第百十九話 蒼き闘犬










◆ダンジョン都市桜花・第百十八番ダンジョン『天城てんじょう』第一中間点・コロッセオ





 コロッセオという名前の血なまぐささとは裏腹に、屋内の様子は小洒落たホテルのように整っていた。



 黄系統の光を放つシャンデリアに、大理石の床。

 階段もぐるんぐるんと螺旋を描いていて、何だかものすごくラグジュアリー。



 流石は、コロッセオ。きっとたんまり儲かってんだなーと感心していると火荊が「これだから庶民は」と鼻で笑ってきやがった。




「全部ガワだけよ、ガワ。材質は大したことないし、大理石も人工ね。後、置かれてるアンティークも、あえて古めかしく作ってるだけの安物だから、あんまり物珍しそうに観ていると足元すくわれるわよ」



 ……なんかものすごく賢いことを言われた気がする。

 腐ってもタイ、メスガキでもお嬢様ってことか。

 くそ、なんかくやしいっ。




「ねぇ、凶の字。こんな貧乏くさそうなところで本当にお金稼げるの? アタシ何だか不安になってきたわ」



 入りたいって言ったのはお前だろうが、という心底からの叫びの声を、喉元フロントラインで必死に押さえ込みながら、俺はドラゴン娘の質問に紳士的に答えた。
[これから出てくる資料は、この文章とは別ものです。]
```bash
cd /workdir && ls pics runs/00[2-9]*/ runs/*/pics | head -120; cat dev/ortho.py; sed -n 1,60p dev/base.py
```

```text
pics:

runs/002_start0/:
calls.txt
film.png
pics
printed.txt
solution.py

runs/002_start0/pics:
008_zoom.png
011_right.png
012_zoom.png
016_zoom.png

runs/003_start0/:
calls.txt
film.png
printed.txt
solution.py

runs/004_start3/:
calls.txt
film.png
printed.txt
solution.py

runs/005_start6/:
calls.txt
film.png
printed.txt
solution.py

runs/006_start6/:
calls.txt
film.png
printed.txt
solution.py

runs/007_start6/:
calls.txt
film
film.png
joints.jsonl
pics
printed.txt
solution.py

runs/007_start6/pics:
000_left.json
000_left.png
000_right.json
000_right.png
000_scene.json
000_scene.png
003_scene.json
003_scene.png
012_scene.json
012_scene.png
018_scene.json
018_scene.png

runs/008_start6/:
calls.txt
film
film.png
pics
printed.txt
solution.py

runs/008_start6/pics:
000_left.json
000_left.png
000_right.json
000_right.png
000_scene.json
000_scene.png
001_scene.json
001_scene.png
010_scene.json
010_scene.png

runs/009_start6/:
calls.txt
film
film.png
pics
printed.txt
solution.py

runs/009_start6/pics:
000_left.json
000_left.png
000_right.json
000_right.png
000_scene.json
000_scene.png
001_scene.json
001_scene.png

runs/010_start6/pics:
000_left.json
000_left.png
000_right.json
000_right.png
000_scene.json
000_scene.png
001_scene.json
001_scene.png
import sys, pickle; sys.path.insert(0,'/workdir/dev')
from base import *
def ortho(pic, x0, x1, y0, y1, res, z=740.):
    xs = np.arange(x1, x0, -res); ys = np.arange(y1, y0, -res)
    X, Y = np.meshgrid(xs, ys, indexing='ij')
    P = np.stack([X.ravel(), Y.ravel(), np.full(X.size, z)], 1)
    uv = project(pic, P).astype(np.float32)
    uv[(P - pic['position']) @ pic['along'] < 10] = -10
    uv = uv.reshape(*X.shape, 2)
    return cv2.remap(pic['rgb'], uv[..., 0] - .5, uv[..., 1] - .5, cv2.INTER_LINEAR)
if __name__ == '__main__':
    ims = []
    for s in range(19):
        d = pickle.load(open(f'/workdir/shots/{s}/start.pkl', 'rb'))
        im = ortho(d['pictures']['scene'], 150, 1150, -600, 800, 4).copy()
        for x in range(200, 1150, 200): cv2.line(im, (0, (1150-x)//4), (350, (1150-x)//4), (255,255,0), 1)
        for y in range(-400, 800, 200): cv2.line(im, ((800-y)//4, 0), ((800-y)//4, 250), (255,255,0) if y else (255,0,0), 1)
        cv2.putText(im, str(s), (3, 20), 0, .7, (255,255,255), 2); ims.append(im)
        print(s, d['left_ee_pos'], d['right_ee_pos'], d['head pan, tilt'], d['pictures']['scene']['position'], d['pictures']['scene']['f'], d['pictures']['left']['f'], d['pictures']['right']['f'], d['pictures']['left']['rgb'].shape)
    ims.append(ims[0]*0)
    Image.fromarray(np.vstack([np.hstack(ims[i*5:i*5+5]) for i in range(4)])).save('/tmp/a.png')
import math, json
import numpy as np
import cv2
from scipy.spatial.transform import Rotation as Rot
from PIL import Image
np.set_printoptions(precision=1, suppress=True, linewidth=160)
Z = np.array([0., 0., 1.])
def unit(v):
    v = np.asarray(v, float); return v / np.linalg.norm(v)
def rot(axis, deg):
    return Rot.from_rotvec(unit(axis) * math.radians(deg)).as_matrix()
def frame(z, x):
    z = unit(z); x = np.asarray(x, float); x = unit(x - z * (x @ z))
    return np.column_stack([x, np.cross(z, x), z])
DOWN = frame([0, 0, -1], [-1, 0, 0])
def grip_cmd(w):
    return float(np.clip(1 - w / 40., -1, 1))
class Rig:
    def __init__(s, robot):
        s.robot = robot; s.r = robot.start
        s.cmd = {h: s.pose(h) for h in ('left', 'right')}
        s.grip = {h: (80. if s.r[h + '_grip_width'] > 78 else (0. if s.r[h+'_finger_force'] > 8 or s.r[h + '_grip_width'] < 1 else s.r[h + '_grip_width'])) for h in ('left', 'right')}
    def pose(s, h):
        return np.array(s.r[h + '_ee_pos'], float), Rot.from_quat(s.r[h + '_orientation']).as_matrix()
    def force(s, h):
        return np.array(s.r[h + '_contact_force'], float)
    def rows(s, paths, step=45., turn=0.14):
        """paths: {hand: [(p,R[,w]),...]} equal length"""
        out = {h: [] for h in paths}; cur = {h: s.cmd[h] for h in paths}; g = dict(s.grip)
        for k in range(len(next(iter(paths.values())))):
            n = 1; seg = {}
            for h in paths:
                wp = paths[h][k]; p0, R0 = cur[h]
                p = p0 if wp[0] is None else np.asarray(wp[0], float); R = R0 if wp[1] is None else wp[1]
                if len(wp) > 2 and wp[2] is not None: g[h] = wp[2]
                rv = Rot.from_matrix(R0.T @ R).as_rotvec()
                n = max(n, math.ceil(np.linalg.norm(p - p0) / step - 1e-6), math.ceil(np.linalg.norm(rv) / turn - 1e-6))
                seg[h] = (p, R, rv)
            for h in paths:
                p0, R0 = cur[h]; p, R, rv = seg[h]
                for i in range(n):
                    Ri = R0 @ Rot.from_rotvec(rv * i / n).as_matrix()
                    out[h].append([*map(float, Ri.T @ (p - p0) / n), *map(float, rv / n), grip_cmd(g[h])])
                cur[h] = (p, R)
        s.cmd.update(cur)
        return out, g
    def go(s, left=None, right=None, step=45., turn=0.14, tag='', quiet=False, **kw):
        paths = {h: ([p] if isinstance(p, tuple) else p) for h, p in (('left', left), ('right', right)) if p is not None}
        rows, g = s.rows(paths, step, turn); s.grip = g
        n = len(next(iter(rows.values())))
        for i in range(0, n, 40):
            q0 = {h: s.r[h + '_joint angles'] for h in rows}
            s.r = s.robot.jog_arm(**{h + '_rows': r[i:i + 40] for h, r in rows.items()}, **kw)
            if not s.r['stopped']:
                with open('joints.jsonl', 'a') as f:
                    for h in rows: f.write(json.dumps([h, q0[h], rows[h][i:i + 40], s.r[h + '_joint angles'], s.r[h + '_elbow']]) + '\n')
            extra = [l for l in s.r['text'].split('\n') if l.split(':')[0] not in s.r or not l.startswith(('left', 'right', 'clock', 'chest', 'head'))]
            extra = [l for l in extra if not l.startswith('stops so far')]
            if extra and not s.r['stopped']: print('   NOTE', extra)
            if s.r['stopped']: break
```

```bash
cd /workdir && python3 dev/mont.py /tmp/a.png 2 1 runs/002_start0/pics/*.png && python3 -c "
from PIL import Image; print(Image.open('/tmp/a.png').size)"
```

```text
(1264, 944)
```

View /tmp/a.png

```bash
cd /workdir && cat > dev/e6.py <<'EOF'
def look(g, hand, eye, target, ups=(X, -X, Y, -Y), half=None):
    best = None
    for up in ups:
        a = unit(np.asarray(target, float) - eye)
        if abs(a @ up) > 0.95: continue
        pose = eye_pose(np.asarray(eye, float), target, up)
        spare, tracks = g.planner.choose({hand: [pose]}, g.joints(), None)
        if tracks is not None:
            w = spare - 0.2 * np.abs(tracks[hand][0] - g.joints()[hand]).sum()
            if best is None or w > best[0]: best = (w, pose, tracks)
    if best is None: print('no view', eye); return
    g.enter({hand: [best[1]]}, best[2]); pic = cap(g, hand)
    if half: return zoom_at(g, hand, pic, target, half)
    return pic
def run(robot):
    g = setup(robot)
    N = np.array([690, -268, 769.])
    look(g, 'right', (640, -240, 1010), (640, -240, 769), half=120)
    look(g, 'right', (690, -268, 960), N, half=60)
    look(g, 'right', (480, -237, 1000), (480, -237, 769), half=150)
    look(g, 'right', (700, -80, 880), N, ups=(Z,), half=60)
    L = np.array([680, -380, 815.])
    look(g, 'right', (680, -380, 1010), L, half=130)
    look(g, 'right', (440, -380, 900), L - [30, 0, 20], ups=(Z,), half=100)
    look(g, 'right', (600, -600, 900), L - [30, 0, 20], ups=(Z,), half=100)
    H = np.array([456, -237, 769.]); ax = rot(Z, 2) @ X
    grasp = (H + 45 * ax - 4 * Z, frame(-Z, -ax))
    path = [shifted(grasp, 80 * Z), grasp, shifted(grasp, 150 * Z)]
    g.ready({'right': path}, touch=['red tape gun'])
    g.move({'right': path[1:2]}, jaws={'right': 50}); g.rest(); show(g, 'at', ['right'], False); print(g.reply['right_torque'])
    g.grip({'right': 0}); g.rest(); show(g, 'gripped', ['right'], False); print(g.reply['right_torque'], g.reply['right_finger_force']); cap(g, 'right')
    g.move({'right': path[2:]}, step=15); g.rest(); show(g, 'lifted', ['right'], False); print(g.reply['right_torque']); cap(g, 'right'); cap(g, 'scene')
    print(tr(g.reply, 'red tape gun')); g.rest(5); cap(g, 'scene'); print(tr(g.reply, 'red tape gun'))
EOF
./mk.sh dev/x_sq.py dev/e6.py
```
「そりゃあ、お前さん次第だよ……と言いたいところだけど、多分大丈夫だと思うぜ。だって最強無敵のナラカ様が負けることなんてあり得ないだろ」

「っ! ふんっ、分かってるじゃない。そうよ、アタシは勝者。生まれついての勝ち組であり、親ガチャも環境ガチャも才能ガチャも全てにおいて最高等級のパーフェクトビーング。だから……」

「へいへい。すごいすごい。それじゃあ、俺は手続き済ませてくるから、ナラカ様はそこで大人しくしててくださいね」

「あっ、ちょっと最後まで聞きなさいよ!」



 嫌だよ、お前の話長いもん。









 コロッセオの仕組みは意外と単純だ。


 冒険者IDと紐付けされたカードにマネーをチャージして、そいつを専用のコクーン(あるいは、視聴用のマシーン)に投入。

 

 そうすると自動的に胴元へ一定の額が振り込まれて、試合がスタート。その後戦いの結果によって、勝者に配当金が配られ、敗者は賭けた分のマネーを失うというわけさ。



 カジノ施設と違うのは、運否天賦ではなく、完全な実力制ってところだな。



 強い奴は当然のように勝つし、弱い奴は当たり前に負ける。



 逆を言えば強すぎる奴は中々ファイトを受けてもらえないし、弱そうな輩ほど、声をかけられ安いので、いかに自分を弱々しく見せられるかが鍵になる。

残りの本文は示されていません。